Drug and Ligand Binding (Functional Genomics and Interactome)
The study of molecular interactions is an exponentially growing area in the field of structure-function relationships of biologically important molecules. On the molecular level, biological activity corresponds to the binding of a substrate, inhibitor, drug (low molecular weight) to a macromolecular receptor, usually a protein.

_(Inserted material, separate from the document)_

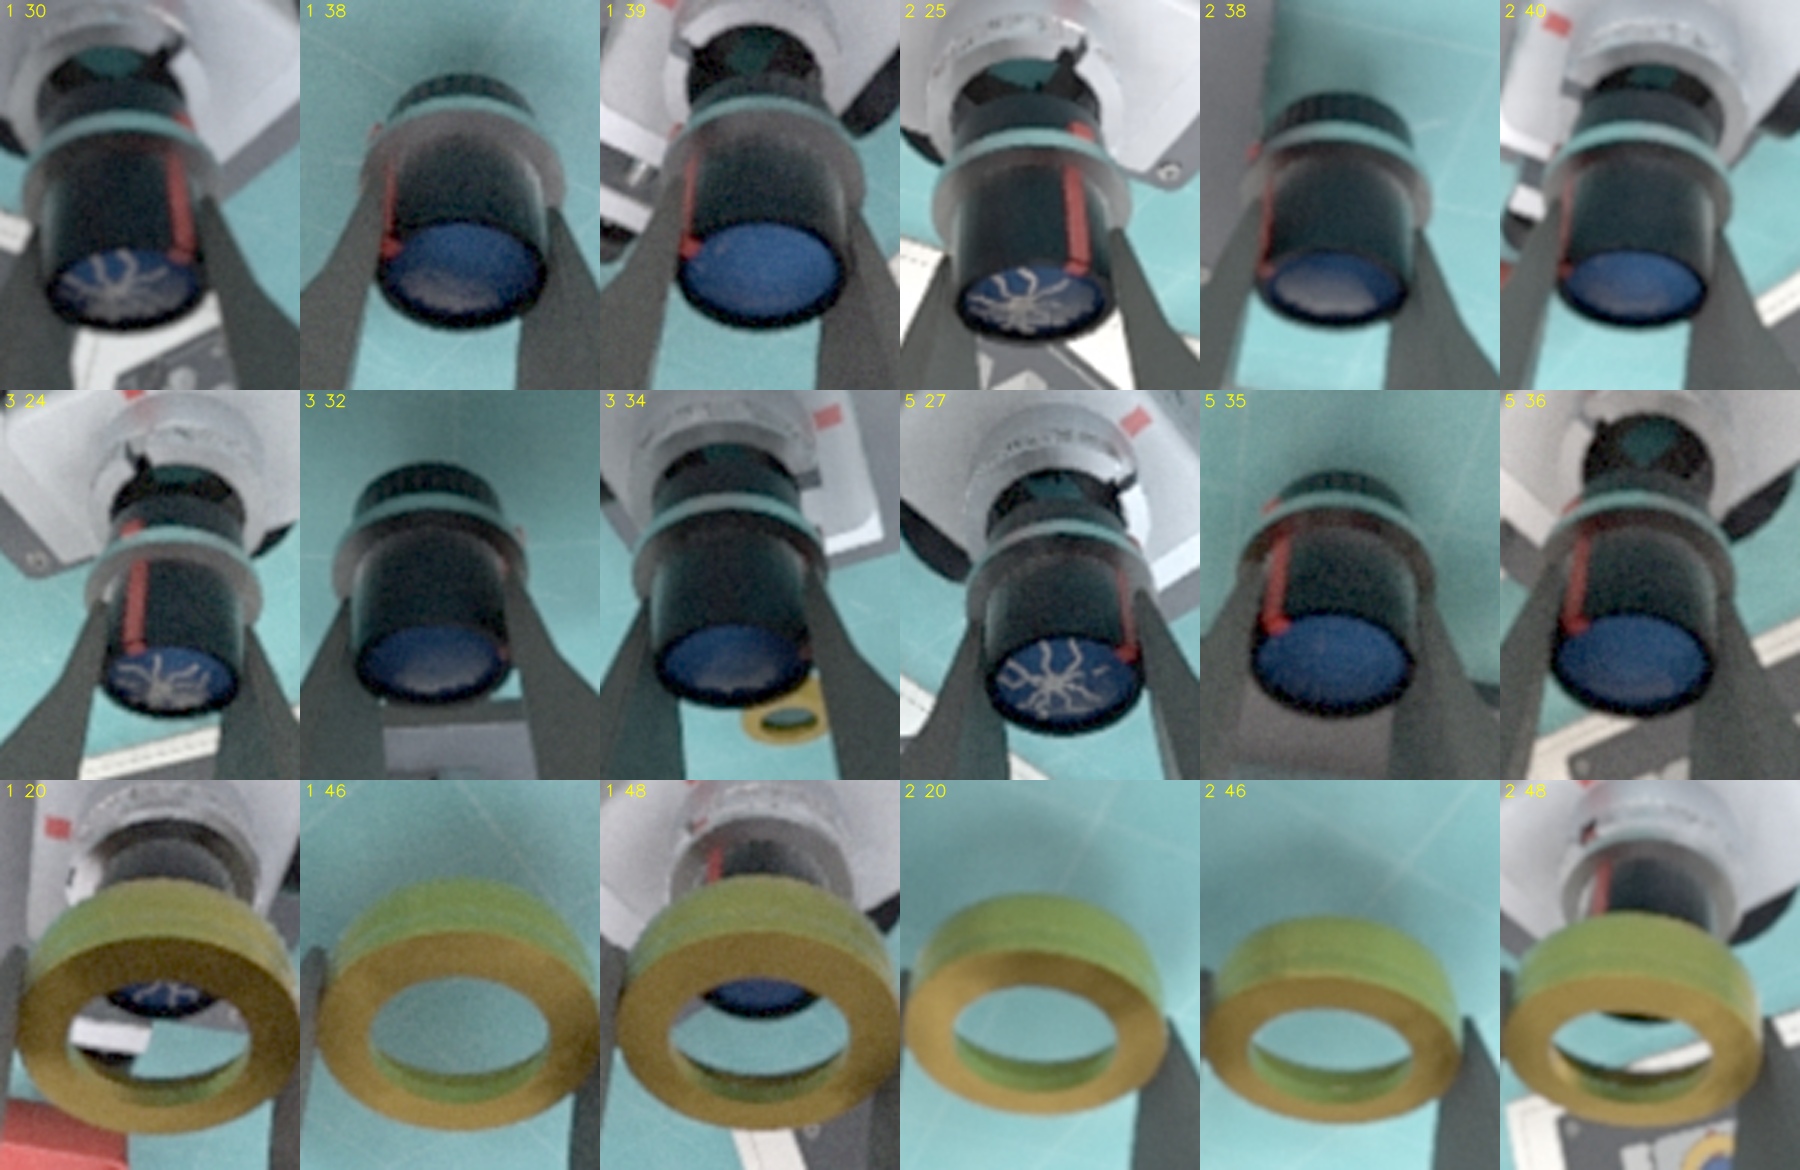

CD is the ideal technique to determine the binding affinity and the ability to monitor a wide spectral region (140-700nm) enables the researcher to choose the appropriate region. The advantage of CD spectroscopy is that it measures the molecular binding affinity directly, without labelling or immobilising any of the ligand/receptor components and using small amounts of material.
Protein Folding
The function and activity of a protein depends primarily on its 3D structure. The understanding of protein folding dynamics is a prerequisite for modelling confidently the native protein structure from the amino-acid sequence. Crystallisation condition induces conformation to samples of interest and understanding the changes may lead to better crystallisation procedure. The combination of simulated and observed electronic CD, vibrational CD and ROA spectra is going to be a powerful tool to address correctly the protein folding.
Nucleic Acids
There is a growing interest in the structure-function relationship of nucleic acids with ligands, in particular for anti-cancer and anti-viral applications.
Material Science
Nanoparticles are widely used as possible candidates in biosensor and drug delivery. Little is known of its properties on adsorbed samples. Possible conformational changes due to sample adsorbed on the surface can now be monitored by SRCD due to its highly collimated microbeam. This allows highly adsorbing nanoparticles to be monitored of any changes to the sample it is adsorbed on. This is useful in determining if there is any effect on toxicology properties of the adsorbed sample as well as possible use as biosensor.